Coronavirus after-effects could include strokes, seizures and persistent confusion, according to new research
05/08/2020 // JD Heyes // Views

There is so much we don’t yet know about the Wuhan coronavirus (COVID-19), and a lot we’ve already learned.

But because the virus has not been around for very long, despite the fact that the Chinese Communist government hid the outbreak for weeks and probably months, we know almost nothing about COVID’s long-term effects on those who have contracted the disease.

That said, a new paper explores the aftermath of the virus and contains some very interesting findings, as Agence France Presse reports:

A pattern is emerging among COVID-19 patients arriving at hospitals in New York: Beyond fever, cough and shortness of breath, some are deeply disoriented to the point of not knowing where they are or what year it is.

At times this is linked to low oxygen levels in their blood, but in certain patients the confusion appears disproportionate to how their lungs are faring.

According to Dr. Jennifer Frontera, a neurologist at NYU Langone Brooklyn hospital who has been seeing these patients, the findings raised alarms among doctors regarding the long-term impact symptomatic coronavirus infections would have on the brain and the nervous system.

Most people are aware that the coronavirus mostly affects the respiratory system, and older or obese patients with preexisting conditions such as heart disease.

But new and unusual signs of the infection are becoming known.

According to a study published last week in the Journal of the American Medical Association, 36.4 percent of 214 Chinese patients had developed neurological symptoms that ranged from a loss of smell to nerve pain, seizures and even strokes.


Meanwhile, a separate paper published in the New England Journal of Medicine last week analyzed 58 patients in Strasbourg, France, finding that more than half of them had become agitated or confused.
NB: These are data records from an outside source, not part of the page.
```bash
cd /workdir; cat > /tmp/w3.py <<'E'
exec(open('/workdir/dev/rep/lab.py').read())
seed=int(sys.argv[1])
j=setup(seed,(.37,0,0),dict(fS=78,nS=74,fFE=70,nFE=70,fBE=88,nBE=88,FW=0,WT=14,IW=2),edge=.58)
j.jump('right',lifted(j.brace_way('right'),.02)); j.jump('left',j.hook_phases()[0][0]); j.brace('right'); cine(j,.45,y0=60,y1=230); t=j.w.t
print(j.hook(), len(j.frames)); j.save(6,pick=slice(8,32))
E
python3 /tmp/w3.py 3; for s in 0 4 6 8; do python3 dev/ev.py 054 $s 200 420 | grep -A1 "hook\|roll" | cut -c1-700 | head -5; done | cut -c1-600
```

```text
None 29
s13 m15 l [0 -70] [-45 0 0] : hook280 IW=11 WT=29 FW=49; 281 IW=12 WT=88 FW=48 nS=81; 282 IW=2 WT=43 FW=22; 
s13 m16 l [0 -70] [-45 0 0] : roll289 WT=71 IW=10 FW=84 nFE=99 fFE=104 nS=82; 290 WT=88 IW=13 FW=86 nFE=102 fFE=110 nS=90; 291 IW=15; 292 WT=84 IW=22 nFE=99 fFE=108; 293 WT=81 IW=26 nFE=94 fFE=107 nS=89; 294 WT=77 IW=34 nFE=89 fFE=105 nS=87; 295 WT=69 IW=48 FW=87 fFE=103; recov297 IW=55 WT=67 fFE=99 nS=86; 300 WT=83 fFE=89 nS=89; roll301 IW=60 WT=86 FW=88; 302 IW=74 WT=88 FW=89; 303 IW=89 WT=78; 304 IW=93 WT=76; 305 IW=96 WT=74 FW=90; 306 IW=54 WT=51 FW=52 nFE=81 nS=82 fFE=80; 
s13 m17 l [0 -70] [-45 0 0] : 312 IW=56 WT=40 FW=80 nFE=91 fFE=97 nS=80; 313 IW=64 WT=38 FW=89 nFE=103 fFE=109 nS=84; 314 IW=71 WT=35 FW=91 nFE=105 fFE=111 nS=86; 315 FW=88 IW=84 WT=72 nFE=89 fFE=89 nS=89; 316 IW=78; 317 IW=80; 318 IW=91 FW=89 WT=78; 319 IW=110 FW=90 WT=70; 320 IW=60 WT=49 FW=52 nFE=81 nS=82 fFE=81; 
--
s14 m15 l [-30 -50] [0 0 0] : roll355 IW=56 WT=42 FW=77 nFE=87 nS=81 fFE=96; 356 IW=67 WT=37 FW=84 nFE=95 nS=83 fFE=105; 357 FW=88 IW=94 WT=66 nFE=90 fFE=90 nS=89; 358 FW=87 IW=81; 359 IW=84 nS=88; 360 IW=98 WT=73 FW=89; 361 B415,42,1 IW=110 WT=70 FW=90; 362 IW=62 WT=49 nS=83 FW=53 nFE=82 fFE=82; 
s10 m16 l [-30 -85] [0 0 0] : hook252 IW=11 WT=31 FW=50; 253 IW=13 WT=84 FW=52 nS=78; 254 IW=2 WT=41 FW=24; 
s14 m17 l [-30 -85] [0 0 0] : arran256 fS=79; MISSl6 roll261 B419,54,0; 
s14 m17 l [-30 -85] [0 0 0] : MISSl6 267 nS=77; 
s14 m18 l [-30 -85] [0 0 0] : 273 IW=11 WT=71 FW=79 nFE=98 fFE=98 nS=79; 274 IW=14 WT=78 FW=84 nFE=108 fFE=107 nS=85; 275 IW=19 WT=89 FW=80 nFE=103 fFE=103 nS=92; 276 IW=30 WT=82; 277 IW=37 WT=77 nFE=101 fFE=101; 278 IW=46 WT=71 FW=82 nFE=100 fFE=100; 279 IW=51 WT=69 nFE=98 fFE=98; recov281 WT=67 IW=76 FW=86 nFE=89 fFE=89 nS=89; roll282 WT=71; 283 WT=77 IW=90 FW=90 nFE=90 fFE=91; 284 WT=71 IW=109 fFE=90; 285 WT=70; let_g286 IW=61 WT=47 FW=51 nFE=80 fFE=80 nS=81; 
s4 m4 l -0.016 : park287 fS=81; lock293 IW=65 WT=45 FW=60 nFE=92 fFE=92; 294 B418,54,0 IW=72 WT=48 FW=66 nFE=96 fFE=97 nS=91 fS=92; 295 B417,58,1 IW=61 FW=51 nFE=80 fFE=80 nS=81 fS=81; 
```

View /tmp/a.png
Brain images suggested there was inflammation. (Related: Rheumatoid arthritis drug combined with vitamin C saved ER doctor from coronavirus death.)

“You've been hearing that this is a breathing problem, but it also affects what we most care about, the brain," Andrew Josephson, chair of the neurology department at the University of California, San Francisco told AFP.

“If you become confused, if you're having problems thinking, those are reasons to seek medical attention,” he continued. “The mantra of ‘don’t come unless you’re short of breath’ probably doesn’t apply anymore.”

More research is needed — and is coming

Scientists and doctors are not completely surprised that COVID-19 may have long-term negative neurological effects because this has also been documented in other viral infections including HIV — which, if not treated, could cause significant decline in cognitive abilities.

Michel Toledano, a neurologist at the Mayo Clinic, said viruses can affect the brain in a couple of main ways. One, by triggering “an abnormal immune response known as a cytokine storm that causes inflammation of the brain -- called autoimmune encephalitis,” AFP reported.

And two, a direct infection of the brain which causes a condition known as viral encephalitis.

These conditions can happen if the protective blood-brain barrier becomes compromised, but since some patients have developed a loss of smell, there is a hypothesis that the nose can provide direct access to the brain.

But that hasn’t been proven yet, and the theory becomes less likely to be true since some patients who lose their sense of smell do not otherwise go on to develop neurological symptoms or problems.

In the case of coronavirus, researchers have come to suspect that, based on current evidence, neurological problems are more likely due to an overactive immune response rather than invasion of the brain. 

To prove that, coronavirus must be present in the spinal fluid; this has been documented once — in a 24-year-old Japanese man whose case was presented in the International Journal of Infectious Disease.

He would later develop confusion and seizures, while imaging showed that his brain was inflamed. Yet, his is the only case thus far.

More studies will have to be done to be certain, but that seems likely because the virus isn’t going anywhere anytime soon, it appears.